Is there a central brain area for hearing melodies and speech cues? Still an open question
Previous studies have suggested a particular hotspot in the brain might be responsible for perceiving pitch, but auditory neuroscientists are still debating whether this "pitch center" actually exists. A review article discusses a recent study claiming that this pitch center may not exist after all, or may not be located where previous research has suggested.
The perceptual feature of sound known as pitch is fundamental to human hearing, allowing us to enjoy the melodies and harmonies of music and recognize the inflection of speech. Previous studies have suggested that a particular hotspot in the brain might be responsible for perceiving pitch. However, auditory neuroscientists are still hotly debating whether this "pitch center" actually exists. In a new review article, Daniel Bendor, Ph.D., of the Massachusetts Institute of Technology, discusses a recent study claiming that this pitch center may not exist after all, or alternatively, may not be located where previous research has suggested. The article is entitled "Does a Pitch Center Exist in Auditory Cortex?"and appears in the Articles in PresS section of the Journal of Neurophysiology, published by the American Physiological Society.
Dr. Bendor writes a brief review outlining previous research that found a pitch processing center in a region of human auditory cortex located in lateral Heschl's gyrus, as well as other more recent studies that report data that contradict these earlier findings.

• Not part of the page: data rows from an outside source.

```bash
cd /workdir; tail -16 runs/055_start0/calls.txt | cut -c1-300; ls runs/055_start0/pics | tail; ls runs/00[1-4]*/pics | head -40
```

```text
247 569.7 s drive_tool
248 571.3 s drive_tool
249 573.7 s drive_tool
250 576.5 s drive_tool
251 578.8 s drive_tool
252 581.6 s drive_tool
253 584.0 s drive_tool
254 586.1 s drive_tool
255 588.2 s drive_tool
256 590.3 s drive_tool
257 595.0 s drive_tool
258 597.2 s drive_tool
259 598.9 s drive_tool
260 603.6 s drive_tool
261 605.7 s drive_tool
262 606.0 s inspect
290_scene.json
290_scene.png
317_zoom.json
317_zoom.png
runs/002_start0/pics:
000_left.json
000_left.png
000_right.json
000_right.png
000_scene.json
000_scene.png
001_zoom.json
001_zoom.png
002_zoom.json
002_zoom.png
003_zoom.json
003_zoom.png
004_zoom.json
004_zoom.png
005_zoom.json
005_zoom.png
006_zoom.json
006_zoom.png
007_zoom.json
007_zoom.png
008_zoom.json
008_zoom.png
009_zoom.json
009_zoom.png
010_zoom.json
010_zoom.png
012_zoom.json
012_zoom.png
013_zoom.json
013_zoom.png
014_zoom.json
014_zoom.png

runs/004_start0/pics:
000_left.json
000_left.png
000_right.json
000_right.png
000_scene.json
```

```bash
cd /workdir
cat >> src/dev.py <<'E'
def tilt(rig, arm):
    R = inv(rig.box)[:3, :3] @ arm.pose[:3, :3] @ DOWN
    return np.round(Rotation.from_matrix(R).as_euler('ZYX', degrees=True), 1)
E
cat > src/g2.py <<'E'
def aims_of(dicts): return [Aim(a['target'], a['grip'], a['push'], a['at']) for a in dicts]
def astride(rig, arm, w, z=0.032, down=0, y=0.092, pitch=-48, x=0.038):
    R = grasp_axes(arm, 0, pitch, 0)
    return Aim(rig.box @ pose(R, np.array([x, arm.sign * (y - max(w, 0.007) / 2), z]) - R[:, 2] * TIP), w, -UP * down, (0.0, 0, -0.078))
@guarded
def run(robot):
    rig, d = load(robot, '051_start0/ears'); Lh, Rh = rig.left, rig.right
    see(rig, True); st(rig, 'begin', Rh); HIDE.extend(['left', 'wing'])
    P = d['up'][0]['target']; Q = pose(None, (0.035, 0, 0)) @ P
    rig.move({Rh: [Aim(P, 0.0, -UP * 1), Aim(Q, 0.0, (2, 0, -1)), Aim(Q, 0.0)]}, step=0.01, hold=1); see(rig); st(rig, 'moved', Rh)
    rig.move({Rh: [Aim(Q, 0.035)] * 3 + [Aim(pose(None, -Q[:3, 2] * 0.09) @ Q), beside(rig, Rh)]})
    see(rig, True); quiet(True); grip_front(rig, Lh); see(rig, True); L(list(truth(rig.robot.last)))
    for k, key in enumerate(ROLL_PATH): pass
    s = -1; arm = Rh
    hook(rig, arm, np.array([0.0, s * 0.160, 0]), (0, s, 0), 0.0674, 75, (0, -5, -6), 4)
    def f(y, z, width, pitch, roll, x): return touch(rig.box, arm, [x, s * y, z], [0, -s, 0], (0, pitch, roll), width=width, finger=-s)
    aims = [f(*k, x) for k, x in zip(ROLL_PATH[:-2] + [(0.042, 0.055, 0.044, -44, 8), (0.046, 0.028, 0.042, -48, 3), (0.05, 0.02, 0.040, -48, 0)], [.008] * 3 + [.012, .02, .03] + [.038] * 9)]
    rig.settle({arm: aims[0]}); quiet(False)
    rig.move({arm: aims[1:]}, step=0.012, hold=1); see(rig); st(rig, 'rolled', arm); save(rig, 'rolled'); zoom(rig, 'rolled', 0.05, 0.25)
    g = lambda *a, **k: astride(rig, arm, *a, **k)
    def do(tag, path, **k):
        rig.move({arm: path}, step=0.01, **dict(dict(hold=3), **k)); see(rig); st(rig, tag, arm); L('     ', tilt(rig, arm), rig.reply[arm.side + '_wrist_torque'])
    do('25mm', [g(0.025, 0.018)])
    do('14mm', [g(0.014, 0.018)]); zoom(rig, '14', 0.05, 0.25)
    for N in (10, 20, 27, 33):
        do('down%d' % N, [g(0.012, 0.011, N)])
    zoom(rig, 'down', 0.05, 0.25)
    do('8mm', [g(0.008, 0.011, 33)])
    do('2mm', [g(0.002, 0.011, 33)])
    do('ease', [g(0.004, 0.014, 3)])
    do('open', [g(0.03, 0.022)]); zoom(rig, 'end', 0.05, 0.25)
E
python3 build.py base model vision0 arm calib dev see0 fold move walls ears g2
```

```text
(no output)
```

The review points out decades-old research suggesting that the auditory cortex plays a pivotal role in pitch perception. Researchers originally obtained this finding by training cats to distinguish pitch, then removing the auditory cortex on both sides of the brainrendering the animals unable to distinguish pitch, but still able to discriminate other aspects of sound, such as frequency. Studies using functional Magnetic Resonance Imaging (fMRI), a technique that examines brain activity while subjects are actively performing tasks in an MRI scanner, suggested that the lateral Heschl's gyrus is the main player in pitch perception. Several fMRI studies have scanned subjects' brains while listening to noise, then compared the brain activity to when subjects listen to a sound called iterated ripple noise (IRN), similar to noise but with a pitch component. However, recent studies that compare IRN and an IRN stimulus modified to have no pitch found that both sounds seem to activate the same region of the brain, suggesting that this area may not be involved in pitch perception after all. Bendor points out that it is too soon to dismiss the existence of a pitch center, however additional studies are needed to confirm its existence given these new results. He adds, although auditory cortex overlaps Heschl's gyrus, the exact placement can vary between subjects. Intersubject variability presents a significant problem when averaging data across multiple subjects, and could be one reason why an fMRI study fails to replicate a result.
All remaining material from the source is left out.